• En 1856, la comtesse de Castiglione fait une entrée spectaculaire au grand bal des Tuileries, vêtue de la plus audacieuse robe à crinoline qu'on n'ait jamais vue. Devenue la maîtresse de Napoléon III, l'intrigante Florentine va, pendant trois ans, faire et défaire la mode féminine au gré de ses caprices. Quelques années plus tard, le jeune officier de police Dragan Vladeski découvre sur un chantier le corps d'une femme égorgée ressemblant à la Castiglione, puis un autre, portant une robe identique à celle de la comtesse le soir de son triomphe. Une robe, aussi mythique soit-elle, peut-elle être la cause de meurtres en série ?
    Grâce à un admirable travail de reconstitution, Jean-Christophe Duchon-Doris nous offre un roman policier captivant, écrit dans une langue raffinée, doublé d'une somptueuse fresque sur les origines de la haute couture.

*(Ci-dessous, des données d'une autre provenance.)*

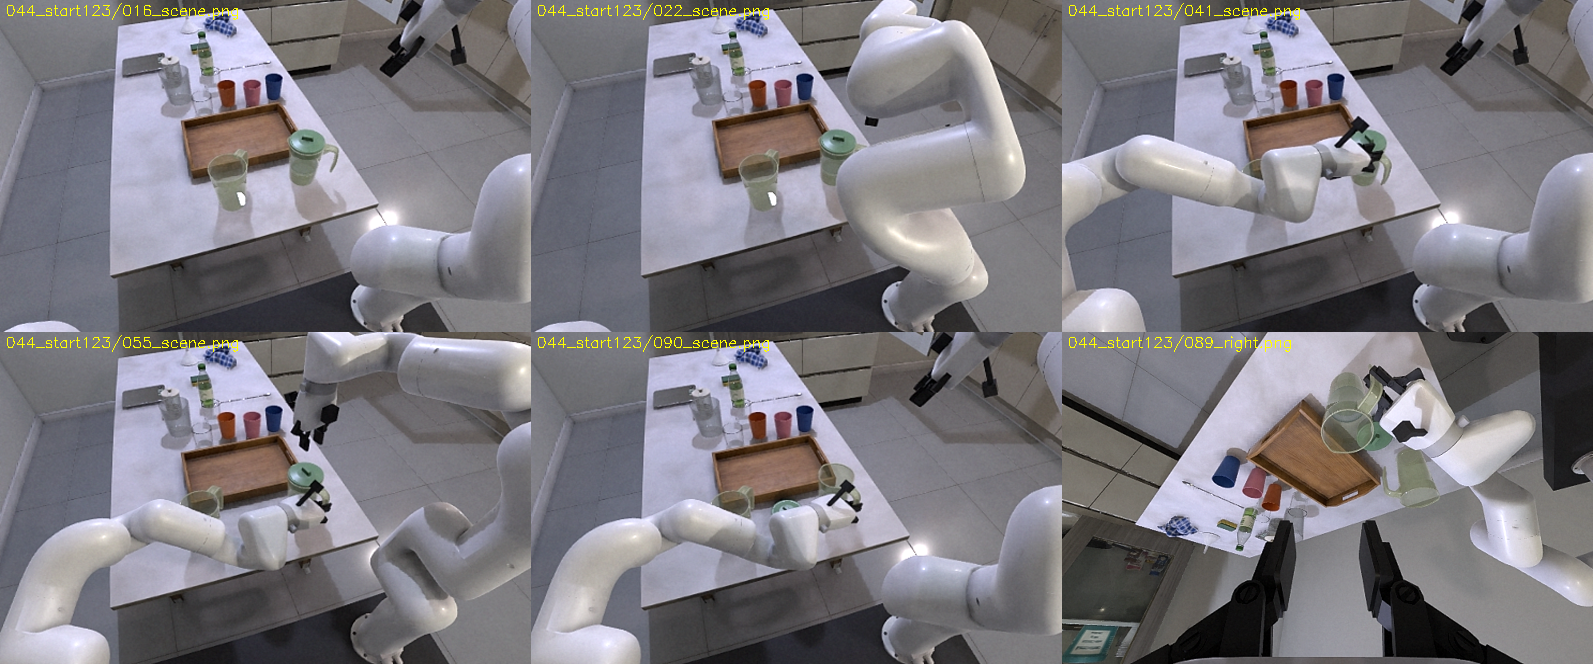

  • À Marseille, il y avait trois amis d'enfance: Comtesse Cossaire, André et Karim. Comtesse et Karim étaient amoureux. Mais un jour on a retrouvé la jeune femme mystérieusement assassinée. Parce qu'il était arabe et pauvre, Karim était un suspect idéal et il a préféré s'enfuir plutôt que d'affronter une enquête où personne ne croirait à son innocence, et un procès perdu d'avance. M. Cossaire n'a pas accepté de voir l'assassin de sa fille échapper au châtiment et il a envoyé deux tueurs en Algérie pour l'égorger. C'était il y a douze ans. André s'est juré de venger l'assassinat de son meilleur ami...Avec beaucoup de détermination et de colère, il va passer sept ans de sa vie à étudier le droit et le code des impôts dans le seul but de pouvoir un jour détruire la vie de M. Cossaire par le biais d'un contrôle fiscal. En usant de tous les droits dont sont dotés les inspecteurs du fisc, il va littéralement massacrer cet homme, ruiner son entreprise et briser sa famille.Mais une troublante question subsiste: si Karim n'est pas coupable, qui a tué Comtesse ?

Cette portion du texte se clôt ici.